How can $\frac{(-1)^{n+1}}{n^s} = \frac{1}{(2n-1)^s}-\frac{1}{(2n)^s}$?

Question

I am working through a paper here that demonstrates Riemann's analytic continuation of the zeta function $\zeta(s)=\sum_{n=1}^\infty \frac{1}{n^s}$ to the complex plane (except for the pole at $s=1$). At the bottom of page 5 in equation 13, the paper asserts (in the middle of a chain of equations) that

$$\begin{aligned} \sum_{n=1}^\infty \frac{(-1)^{n+1}}{n^s}+\frac{2}{2^s}\sum_{n=1}^\infty \frac{1}{n^s} &= \sum_{n=1}^\infty \bigl(\frac{1}{(2n-1)^s}-\frac{1}{(2n)^s}+\frac{2}{(2n)^s}\bigr) \end{aligned}$$

Could someone please explain this step? This much is immediately obvious:

$$\begin{aligned} \sum_{n=1}^\infty \frac{(-1)^{n+1}}{n^s}+\frac{2}{2^s}\sum_{n=1}^\infty \frac{1}{n^s} &= \sum_{n=1}^\infty \frac{(-1)^{n+1}}{n^s}+\sum_{n=1}^\infty \frac{2}{(2n)^s} \\ &= \sum_{n=1}^\infty \biggl(\frac{(-1)^{n+1}}{n^s}+\frac{2}{(2n)^s}\biggr) \end{aligned}$$

But I am not at all clear why it should be the case that

$$\begin{aligned} \frac{(-1)^{n+1}}{n^s} &= \frac{1}{(2n-1)^s}-\frac{1}{(2n)^s} \end{aligned}$$

as the equation seems to imply. Clearly, I am missing something fairly fundamental, or have made some embarrassingly stupid error.
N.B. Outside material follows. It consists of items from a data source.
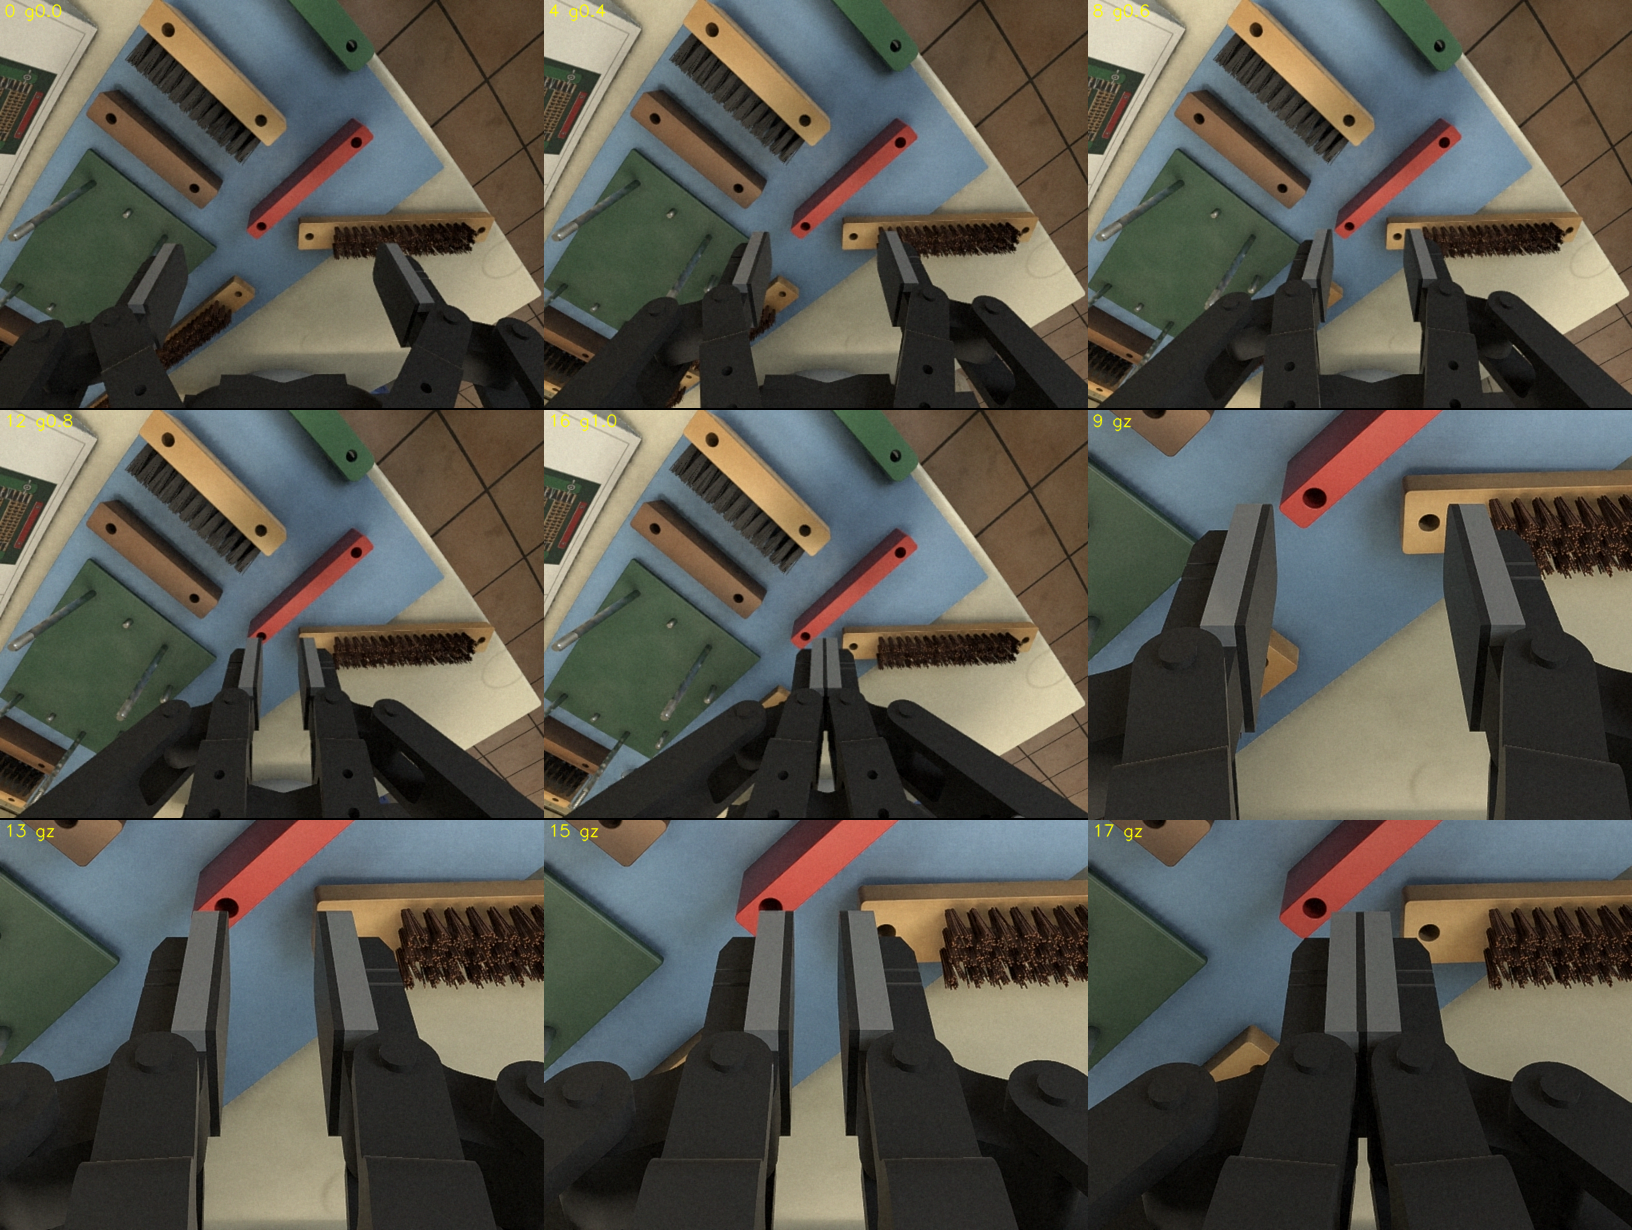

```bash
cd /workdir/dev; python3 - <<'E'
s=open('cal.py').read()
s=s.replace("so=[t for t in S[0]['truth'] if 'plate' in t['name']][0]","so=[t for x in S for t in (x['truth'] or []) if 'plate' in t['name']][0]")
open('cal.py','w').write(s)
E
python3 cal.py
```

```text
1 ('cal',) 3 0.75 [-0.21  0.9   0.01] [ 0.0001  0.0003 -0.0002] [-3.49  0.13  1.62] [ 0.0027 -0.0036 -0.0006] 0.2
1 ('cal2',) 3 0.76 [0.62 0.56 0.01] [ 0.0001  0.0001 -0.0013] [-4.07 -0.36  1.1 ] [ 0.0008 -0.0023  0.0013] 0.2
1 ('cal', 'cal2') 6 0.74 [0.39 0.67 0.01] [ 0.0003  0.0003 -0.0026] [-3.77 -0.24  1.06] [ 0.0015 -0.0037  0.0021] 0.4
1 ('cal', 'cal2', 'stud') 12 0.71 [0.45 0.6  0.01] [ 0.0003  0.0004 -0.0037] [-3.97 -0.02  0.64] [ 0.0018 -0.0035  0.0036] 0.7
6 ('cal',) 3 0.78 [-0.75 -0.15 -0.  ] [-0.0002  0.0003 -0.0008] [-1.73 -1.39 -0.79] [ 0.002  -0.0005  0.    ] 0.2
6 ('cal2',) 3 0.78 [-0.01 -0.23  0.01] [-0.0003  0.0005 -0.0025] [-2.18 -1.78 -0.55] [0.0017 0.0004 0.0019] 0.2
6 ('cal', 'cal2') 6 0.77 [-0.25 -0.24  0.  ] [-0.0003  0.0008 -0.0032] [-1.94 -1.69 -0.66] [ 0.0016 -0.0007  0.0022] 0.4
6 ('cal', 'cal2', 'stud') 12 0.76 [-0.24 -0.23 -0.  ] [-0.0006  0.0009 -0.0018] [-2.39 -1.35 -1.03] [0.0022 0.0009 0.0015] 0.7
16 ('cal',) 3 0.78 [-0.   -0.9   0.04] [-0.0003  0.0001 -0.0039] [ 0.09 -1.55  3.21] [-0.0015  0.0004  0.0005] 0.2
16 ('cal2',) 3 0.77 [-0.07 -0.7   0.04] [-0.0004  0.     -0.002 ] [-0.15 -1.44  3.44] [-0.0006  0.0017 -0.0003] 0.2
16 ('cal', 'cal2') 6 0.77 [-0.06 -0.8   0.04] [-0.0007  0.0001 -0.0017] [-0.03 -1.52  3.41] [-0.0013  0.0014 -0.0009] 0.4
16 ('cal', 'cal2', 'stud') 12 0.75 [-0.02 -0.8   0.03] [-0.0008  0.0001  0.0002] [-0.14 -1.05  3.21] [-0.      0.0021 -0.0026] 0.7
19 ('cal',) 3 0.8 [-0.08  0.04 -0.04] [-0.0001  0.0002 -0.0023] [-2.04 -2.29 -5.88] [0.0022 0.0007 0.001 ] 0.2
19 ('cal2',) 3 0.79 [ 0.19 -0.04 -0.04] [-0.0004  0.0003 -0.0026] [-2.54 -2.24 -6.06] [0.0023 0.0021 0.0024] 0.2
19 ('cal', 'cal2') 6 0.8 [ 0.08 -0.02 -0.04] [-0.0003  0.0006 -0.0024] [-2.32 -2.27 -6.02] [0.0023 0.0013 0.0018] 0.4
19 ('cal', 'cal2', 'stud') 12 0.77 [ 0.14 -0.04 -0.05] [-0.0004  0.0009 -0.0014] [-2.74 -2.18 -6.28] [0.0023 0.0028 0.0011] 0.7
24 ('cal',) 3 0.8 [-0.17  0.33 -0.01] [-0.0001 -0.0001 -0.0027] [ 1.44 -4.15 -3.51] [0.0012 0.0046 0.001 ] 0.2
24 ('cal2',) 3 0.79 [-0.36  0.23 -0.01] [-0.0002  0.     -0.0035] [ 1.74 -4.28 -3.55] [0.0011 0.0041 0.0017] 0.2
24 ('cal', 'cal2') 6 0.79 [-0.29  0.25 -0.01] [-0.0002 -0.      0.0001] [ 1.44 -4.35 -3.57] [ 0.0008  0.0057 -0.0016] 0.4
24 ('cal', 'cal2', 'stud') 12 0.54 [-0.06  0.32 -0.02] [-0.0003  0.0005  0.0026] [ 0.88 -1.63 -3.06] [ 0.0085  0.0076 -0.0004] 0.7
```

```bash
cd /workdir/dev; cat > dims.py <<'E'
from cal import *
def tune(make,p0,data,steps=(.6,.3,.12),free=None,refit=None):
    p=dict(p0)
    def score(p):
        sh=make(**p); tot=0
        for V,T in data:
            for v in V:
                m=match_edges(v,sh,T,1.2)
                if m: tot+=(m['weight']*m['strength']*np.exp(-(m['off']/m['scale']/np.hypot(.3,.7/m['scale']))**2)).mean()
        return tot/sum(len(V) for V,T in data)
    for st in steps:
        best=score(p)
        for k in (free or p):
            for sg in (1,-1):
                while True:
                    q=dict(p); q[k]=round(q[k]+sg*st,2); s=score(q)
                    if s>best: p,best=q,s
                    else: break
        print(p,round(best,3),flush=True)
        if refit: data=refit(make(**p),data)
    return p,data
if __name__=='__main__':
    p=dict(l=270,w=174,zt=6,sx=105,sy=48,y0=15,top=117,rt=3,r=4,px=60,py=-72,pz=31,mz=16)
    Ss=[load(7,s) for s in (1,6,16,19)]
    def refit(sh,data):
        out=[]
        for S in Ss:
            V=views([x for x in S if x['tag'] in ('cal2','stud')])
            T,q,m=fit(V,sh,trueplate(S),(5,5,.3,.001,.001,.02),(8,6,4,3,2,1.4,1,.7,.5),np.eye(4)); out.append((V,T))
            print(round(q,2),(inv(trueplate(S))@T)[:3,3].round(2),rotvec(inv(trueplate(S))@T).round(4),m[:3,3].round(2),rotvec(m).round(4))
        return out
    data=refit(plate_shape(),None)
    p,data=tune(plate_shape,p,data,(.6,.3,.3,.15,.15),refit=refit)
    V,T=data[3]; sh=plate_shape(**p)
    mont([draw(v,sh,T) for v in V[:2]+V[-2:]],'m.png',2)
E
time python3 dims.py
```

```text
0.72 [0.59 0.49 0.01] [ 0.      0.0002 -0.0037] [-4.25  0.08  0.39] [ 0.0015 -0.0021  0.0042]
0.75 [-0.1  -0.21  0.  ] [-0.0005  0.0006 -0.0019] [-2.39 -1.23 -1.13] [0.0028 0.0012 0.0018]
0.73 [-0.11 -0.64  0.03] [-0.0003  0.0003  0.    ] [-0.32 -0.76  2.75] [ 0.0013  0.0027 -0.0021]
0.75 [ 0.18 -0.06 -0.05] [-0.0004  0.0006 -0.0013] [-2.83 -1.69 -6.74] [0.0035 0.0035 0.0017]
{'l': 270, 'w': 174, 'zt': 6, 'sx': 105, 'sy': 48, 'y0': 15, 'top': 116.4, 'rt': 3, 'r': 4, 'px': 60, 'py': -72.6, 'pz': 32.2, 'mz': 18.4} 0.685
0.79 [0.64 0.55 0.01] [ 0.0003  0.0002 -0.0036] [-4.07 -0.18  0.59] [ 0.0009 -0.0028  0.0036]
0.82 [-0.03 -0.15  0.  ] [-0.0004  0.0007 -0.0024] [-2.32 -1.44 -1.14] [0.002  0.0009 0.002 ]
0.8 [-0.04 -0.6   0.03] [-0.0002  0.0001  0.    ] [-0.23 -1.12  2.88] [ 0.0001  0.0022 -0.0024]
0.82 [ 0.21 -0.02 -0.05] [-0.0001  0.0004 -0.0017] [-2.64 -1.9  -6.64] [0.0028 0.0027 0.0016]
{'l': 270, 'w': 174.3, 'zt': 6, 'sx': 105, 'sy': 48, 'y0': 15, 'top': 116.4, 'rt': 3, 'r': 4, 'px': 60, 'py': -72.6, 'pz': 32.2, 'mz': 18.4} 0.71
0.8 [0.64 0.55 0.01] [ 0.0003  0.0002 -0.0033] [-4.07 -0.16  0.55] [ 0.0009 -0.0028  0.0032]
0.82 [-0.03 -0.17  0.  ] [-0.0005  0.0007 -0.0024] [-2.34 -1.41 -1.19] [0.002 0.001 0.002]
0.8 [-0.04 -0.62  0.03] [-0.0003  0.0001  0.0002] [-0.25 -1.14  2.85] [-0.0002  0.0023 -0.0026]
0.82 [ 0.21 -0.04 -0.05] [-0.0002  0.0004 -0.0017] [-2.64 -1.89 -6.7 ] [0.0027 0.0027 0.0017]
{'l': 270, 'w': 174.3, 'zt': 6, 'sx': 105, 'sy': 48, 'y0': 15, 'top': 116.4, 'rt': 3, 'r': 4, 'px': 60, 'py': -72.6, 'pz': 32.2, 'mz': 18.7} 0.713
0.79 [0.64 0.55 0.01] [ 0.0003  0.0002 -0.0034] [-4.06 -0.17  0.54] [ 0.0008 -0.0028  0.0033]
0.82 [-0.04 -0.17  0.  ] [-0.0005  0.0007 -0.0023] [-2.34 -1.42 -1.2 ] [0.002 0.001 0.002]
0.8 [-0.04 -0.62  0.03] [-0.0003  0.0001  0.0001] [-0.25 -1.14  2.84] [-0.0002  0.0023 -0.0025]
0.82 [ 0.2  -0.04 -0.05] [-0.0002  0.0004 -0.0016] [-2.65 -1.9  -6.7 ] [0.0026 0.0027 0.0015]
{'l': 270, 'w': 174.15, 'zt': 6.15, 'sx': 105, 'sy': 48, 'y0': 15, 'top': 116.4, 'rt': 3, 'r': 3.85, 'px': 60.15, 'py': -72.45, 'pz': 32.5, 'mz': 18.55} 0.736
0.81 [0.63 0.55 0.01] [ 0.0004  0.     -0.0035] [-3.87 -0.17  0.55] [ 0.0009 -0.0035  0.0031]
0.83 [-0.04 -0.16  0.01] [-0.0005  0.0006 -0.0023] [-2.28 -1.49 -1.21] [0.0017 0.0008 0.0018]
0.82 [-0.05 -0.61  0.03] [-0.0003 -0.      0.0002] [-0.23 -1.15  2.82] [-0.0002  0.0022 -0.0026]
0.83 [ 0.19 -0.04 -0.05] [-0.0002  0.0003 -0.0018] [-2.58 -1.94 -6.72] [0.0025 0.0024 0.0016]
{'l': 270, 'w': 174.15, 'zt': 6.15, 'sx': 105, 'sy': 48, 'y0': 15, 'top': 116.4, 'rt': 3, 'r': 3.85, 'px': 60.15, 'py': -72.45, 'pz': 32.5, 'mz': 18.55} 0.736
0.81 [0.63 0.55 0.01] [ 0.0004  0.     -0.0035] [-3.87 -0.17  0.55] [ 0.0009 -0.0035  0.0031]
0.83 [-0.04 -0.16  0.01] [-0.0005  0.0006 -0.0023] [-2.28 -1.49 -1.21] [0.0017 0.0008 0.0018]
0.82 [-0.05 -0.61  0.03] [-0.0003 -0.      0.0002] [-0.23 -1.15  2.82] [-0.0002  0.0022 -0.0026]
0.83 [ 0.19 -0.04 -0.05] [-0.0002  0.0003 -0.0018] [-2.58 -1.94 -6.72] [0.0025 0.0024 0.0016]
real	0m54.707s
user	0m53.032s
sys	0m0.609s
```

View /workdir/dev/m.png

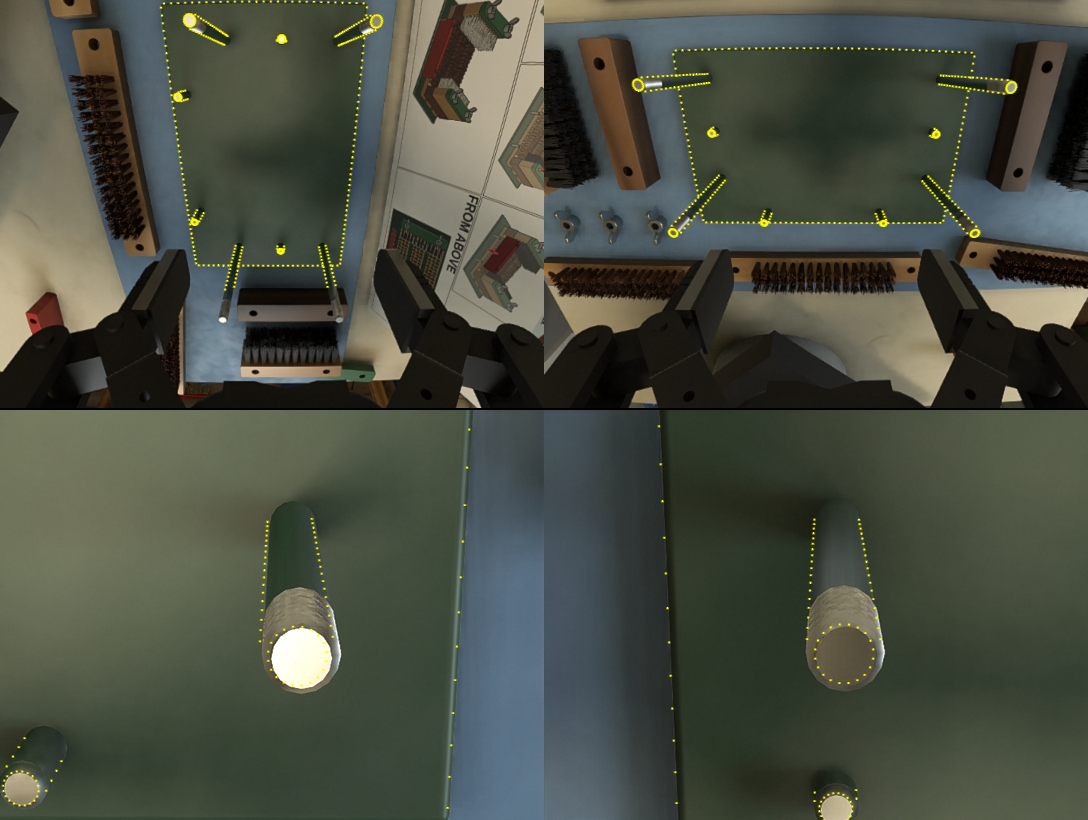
Can anyone explain?

Answer 1

For every positive integer $n$ the $2n-1$-th and $2n$-th term of the series sum to $$\frac{(-1)^{2n}}{(2n-1)^s}+\frac{(-1)^{2n+1}}{(2n)^s}=\frac{1}{(2n-1)^s}-\frac{1}{(2n)^s}.$$ So it is a matter of rewriting the sum as $$\sum_{n\geq1}a_n=\sum_{n\geq1}(a_{2n-1}+a_{2n}).$$

Answer 2

When $n=2k$ you have $$ \frac{(-1)^{n+1}}{n^s}=\frac{(-1)^{2k+1}}{(2k)^s}=-\frac{1}{(2k)^s} $$ otherwise $n=2k-1$ and you have $$ \frac{(-1)^{n+1}}{n^s}=\frac{(-1)^{2k}}{(2k-1)^s}=\frac{1}{(2k-1)^s} $$ so you can rewrite your series as follows $$ \sum_{n=1}^{+\infty}\frac{(-1)^{n+1}}{n^s} =\sum_{k=1}^{+\infty}\frac{1}{(2k-1)^s} -\frac{1}{(2k)^s} $$ and relabeling $k$ as $n$ your final computation reads as \begin{align} \sum_{n=1}^\infty \frac{(-1)^{n+1}}{n^s}+\frac{2}{2^s}\sum_{n=1}^\infty \frac{1}{n^s} &= \sum_{n=1}^\infty \frac{(-1)^{n+1}}{n^s}+\sum_{n=1}^\infty \frac{2}{(2n)^s} \\ &= \sum_{n=1}^\infty \frac{1}{(2n-1)^s}-\frac{1}{(2n)^s}+\frac{2}{(2n)^s}\\ &= \sum_{n=1}^\infty \frac{1}{(2n-1)^s}+\frac{1}{(2n)^s}\\ &= \sum_{n=1}^\infty \frac{1}{n^s}=\zeta(s) \end{align}

The step you miss is my second inequality; you basically separate the odd and even values of $n$, in order to "master" the sign.